Отец Андрей пожал плечами:
– Я – не прячу. А вот может ли она прятаться… Ну давай обойдем все помещения, посмотрим. Заодно с Фросей познакомишься. Я думаю, вам будет о чем поговорить. И ей полезно… – Он не договорил, потому что по двору к нему бежала женщина в белом платке и длинной синей юбке, волочившейся по земле из-под куртки.
– Отец Андрей! Счастье какое! Новые подсвечники Ефросинья Петровна привезла! А красивые какие! Красивые какие!
– Тише, тише… – пробормотал отец Андрей, кивая. – Привезла – хорошо…
Я пошла за ним, оглядывая двор и думая, где и правда могла спрятаться Люба. Вон там какая-то пристройка с отдельным входом и еще спуском в подвальчик. Воскресная школа, открытая только наполовину, во второй заканчивается ремонт – туда надо заглянуть…

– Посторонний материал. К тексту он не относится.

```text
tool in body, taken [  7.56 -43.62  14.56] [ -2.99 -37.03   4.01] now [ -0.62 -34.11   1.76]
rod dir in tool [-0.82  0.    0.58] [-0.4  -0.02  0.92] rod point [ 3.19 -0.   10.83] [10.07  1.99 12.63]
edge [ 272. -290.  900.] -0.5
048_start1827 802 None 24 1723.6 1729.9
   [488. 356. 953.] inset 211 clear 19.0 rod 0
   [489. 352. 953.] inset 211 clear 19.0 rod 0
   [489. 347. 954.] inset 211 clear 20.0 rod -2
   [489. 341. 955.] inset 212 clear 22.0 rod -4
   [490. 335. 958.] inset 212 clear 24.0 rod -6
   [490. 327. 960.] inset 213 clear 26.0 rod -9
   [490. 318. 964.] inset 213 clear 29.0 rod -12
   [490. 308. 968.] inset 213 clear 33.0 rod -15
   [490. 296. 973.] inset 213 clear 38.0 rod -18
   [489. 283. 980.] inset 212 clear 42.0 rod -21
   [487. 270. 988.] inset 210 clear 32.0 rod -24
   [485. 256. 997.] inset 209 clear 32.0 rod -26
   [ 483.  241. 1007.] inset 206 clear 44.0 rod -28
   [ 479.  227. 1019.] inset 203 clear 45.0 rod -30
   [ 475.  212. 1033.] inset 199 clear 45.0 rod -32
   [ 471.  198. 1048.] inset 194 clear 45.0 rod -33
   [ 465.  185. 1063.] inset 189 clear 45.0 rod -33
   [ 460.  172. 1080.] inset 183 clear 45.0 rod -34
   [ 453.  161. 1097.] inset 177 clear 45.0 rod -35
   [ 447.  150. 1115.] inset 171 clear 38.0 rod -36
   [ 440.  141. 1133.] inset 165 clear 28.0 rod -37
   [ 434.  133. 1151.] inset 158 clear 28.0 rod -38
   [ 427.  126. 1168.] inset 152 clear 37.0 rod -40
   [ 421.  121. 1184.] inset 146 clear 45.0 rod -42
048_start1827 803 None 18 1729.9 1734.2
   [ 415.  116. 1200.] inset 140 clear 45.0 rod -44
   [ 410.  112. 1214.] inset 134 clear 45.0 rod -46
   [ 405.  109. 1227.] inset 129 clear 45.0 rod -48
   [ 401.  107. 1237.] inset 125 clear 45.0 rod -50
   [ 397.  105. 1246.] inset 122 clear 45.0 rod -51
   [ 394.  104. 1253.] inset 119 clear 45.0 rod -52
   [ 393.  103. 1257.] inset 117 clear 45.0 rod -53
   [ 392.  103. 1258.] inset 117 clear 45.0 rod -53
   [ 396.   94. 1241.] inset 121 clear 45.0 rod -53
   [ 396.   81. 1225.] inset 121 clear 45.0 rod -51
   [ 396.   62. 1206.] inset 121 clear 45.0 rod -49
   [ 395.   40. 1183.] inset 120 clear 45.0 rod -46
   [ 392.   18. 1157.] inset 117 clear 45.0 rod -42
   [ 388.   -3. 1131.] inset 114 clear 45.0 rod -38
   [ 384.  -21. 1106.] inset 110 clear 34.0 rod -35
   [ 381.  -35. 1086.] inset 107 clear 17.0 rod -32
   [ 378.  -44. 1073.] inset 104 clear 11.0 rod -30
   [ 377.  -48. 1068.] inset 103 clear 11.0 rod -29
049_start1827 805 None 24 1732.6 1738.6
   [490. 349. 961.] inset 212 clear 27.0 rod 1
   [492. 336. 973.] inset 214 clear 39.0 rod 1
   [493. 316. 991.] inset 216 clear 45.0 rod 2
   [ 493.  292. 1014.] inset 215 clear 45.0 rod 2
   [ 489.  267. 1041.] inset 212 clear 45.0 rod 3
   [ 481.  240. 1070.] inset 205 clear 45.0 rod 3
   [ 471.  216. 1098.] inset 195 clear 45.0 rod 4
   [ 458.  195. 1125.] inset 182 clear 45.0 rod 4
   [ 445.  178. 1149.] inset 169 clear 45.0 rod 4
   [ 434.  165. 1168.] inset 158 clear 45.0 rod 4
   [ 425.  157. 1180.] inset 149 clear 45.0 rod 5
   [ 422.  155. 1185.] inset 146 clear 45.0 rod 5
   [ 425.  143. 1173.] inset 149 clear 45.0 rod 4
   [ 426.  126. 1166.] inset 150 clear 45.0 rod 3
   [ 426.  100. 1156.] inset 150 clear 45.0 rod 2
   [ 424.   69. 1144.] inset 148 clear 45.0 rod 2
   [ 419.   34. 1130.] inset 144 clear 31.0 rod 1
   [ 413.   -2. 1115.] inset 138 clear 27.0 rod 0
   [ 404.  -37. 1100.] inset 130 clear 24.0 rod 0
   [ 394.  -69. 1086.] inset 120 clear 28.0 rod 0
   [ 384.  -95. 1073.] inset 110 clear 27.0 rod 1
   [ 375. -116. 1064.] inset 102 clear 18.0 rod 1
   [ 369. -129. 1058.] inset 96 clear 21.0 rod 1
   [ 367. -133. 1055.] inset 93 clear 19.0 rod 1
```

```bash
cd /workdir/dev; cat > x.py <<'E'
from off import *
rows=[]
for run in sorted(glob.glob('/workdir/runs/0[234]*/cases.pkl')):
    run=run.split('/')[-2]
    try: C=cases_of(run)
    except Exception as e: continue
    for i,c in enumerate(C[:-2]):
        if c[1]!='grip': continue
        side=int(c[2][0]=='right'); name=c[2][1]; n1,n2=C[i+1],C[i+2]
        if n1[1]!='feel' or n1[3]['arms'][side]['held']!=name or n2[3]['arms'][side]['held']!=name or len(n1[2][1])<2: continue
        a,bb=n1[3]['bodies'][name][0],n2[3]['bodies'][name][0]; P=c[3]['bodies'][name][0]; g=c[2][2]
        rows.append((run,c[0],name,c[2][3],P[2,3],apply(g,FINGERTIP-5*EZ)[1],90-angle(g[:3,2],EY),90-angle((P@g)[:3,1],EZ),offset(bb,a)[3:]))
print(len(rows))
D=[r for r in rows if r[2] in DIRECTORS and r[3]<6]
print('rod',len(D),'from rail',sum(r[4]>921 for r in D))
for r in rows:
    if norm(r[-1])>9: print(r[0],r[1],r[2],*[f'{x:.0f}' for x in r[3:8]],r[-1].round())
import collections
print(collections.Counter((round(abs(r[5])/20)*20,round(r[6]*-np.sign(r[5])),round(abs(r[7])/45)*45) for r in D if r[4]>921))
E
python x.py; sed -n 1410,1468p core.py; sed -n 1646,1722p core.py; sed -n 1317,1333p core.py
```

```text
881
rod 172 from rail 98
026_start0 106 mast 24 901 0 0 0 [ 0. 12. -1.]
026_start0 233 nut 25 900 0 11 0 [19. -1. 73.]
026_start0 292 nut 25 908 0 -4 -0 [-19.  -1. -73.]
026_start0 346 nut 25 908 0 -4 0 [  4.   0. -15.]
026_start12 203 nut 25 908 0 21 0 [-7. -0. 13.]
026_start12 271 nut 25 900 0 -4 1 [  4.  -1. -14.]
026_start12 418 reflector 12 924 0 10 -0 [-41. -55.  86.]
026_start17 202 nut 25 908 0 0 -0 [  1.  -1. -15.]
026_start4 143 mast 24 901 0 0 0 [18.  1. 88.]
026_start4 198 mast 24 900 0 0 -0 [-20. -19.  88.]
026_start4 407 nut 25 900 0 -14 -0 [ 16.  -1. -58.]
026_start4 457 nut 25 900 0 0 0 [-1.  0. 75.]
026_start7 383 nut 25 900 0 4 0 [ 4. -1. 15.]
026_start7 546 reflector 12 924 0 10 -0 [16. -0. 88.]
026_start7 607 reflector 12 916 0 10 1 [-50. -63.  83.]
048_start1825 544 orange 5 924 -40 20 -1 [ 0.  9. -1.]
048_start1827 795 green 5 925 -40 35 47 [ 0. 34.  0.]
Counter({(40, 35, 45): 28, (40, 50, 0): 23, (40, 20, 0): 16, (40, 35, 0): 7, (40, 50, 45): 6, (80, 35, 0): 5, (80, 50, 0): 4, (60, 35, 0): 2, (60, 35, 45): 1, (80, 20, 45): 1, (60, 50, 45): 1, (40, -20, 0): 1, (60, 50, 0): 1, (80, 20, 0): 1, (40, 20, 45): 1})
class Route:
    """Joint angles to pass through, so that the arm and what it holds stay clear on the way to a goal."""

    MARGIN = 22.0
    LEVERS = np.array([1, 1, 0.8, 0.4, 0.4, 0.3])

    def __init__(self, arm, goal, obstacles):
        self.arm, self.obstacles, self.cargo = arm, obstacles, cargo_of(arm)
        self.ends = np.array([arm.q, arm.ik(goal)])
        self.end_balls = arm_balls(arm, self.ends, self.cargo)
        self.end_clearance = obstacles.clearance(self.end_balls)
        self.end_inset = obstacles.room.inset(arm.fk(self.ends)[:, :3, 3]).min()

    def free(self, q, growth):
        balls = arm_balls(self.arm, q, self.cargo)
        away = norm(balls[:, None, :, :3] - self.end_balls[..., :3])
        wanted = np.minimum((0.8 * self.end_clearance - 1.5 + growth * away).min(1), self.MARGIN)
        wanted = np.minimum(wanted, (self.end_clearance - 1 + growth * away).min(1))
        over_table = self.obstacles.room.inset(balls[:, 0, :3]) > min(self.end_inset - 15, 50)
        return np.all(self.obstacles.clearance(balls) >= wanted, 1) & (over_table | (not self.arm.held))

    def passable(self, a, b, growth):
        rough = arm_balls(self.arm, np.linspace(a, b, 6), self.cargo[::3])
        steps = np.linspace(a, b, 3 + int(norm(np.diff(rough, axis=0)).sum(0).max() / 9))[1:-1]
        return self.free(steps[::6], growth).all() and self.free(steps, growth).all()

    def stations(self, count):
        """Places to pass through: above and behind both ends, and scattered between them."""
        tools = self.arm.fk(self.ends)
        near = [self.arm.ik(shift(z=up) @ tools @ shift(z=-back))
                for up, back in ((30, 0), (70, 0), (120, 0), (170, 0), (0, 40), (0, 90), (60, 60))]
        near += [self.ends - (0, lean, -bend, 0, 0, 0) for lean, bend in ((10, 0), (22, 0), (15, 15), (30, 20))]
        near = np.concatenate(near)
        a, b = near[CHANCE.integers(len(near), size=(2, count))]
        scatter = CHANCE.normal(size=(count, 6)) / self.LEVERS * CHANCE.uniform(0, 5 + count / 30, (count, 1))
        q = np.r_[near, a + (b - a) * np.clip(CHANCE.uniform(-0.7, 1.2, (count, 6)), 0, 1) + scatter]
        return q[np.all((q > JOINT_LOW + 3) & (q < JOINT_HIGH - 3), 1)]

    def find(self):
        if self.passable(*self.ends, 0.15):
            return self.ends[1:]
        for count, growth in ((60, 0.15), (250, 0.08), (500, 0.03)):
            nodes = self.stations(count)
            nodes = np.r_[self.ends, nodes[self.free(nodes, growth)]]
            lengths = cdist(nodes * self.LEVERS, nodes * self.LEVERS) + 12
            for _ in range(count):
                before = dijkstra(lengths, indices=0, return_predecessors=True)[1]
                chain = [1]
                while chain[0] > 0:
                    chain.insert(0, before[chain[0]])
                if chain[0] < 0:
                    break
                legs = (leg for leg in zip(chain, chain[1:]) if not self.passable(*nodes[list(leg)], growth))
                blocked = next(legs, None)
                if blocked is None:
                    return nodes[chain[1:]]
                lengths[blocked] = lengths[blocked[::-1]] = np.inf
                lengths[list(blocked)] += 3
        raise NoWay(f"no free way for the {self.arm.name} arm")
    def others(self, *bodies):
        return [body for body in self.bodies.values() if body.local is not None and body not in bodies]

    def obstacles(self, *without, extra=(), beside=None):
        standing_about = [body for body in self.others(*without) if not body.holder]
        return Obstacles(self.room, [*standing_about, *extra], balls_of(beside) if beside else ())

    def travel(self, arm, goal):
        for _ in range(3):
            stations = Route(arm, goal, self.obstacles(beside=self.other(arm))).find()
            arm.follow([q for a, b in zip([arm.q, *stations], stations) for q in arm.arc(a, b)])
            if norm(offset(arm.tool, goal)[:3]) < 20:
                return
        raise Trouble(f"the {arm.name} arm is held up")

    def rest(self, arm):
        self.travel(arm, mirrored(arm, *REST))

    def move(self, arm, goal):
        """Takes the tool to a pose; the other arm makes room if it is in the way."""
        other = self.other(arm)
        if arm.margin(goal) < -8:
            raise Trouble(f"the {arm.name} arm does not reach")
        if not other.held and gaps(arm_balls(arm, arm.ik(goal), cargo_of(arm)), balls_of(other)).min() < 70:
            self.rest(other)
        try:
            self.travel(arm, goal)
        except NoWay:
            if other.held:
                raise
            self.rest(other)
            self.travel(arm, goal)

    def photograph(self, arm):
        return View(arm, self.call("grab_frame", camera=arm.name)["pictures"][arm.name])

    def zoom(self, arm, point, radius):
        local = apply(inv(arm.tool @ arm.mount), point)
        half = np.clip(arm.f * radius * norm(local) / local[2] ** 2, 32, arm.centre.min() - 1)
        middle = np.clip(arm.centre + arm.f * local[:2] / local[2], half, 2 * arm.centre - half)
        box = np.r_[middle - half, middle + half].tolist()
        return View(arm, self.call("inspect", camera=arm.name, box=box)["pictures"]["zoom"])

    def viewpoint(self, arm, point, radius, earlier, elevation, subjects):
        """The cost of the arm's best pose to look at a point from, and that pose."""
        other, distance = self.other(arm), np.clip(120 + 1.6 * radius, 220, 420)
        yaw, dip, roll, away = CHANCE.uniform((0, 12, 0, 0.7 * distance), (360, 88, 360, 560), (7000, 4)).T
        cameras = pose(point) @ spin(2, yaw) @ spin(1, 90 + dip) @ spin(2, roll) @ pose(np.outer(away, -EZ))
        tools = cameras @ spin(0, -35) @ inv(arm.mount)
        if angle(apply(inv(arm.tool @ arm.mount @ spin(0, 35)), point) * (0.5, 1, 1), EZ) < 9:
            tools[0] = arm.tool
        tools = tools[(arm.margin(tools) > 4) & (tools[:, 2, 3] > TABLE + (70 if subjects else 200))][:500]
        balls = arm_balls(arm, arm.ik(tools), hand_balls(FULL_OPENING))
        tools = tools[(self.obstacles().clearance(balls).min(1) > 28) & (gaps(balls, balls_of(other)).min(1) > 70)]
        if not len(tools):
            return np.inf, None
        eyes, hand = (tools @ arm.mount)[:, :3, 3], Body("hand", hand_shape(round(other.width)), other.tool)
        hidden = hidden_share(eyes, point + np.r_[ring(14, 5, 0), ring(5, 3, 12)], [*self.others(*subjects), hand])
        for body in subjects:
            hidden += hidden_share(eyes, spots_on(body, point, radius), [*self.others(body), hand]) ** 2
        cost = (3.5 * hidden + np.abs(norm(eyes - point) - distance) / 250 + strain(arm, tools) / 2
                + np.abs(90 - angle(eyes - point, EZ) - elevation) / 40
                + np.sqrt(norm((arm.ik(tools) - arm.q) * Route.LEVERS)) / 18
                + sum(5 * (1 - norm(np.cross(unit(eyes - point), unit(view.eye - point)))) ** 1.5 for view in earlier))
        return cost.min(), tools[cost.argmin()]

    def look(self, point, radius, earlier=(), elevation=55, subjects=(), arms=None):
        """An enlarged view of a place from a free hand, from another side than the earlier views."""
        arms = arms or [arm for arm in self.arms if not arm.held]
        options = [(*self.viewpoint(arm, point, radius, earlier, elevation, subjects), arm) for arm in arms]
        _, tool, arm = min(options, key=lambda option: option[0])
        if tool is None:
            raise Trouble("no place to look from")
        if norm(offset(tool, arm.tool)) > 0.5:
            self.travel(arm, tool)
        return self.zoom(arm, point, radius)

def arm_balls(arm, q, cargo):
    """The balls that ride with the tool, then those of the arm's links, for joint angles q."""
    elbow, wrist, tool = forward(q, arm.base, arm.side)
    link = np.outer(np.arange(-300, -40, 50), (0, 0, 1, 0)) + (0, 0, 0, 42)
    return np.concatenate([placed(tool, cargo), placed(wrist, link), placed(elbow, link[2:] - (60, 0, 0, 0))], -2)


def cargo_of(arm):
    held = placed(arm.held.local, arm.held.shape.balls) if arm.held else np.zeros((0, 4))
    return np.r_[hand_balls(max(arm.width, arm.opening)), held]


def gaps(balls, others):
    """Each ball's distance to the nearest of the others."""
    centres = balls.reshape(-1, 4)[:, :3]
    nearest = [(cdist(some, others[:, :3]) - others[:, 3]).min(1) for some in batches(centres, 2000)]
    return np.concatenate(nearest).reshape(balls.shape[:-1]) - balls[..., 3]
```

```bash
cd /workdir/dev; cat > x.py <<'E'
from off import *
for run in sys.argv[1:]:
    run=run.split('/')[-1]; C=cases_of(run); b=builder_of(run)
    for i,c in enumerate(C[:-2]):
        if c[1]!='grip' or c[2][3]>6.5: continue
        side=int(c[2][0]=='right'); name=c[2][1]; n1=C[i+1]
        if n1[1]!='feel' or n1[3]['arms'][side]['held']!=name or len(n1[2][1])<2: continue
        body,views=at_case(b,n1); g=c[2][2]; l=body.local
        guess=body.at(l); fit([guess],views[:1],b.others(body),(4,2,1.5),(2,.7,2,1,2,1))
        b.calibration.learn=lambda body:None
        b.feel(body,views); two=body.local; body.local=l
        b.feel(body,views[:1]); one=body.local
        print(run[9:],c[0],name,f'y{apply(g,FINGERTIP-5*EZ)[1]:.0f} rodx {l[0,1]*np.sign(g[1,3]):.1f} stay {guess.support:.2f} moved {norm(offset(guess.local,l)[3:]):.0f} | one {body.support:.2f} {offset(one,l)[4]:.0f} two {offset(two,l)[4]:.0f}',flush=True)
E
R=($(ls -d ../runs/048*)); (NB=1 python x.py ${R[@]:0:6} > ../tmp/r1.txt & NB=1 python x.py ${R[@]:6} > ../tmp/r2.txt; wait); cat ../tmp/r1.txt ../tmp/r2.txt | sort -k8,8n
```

– Руся! – окликнул меня отец Андрей и подождал, пока я подойду к нему. – С чем ты борешься? – негромко спросил он, не обращая внимания на женщину в белом платке, которая бегала вокруг него кругами, всплескивая руками, крестясь и смеясь – от счастья, вероятно.
– Борюсь? – переспросила я, думая, что ослышалась.
– Да, борешься. Все, что я говорю, принимаешь внутренне в штыки, даже если вслух не споришь.
– С… несправедливостью, – секунду подумав, ответила я. Да, наверно, если одним словом – то так.
– Бог справедлив, – ответил мне священник.
– Жизнь несправедлива. Как может быть справедлив при этом Бог? – Мне ужасно хотелось сказать «Ваш Бог», но я не сказала.
– Жизнь делают люди. Человек несовершенен.
– Но его создал Бог, таким несовершенным, – уточнила я.
– Несовершенным его делают пороки, пороки – от дьявола, – чуть напряженно ответил мне отец Андрей, поглядывая на церковь, куда шли прихожане к службе.
– Не понимаю, – честно ответила я.
– Понимать не нужно, нужно верить, – ответил отец Андрей, легко перекрестил меня и ушел, не прощаясь и не оборачиваясь, в сторону церкви.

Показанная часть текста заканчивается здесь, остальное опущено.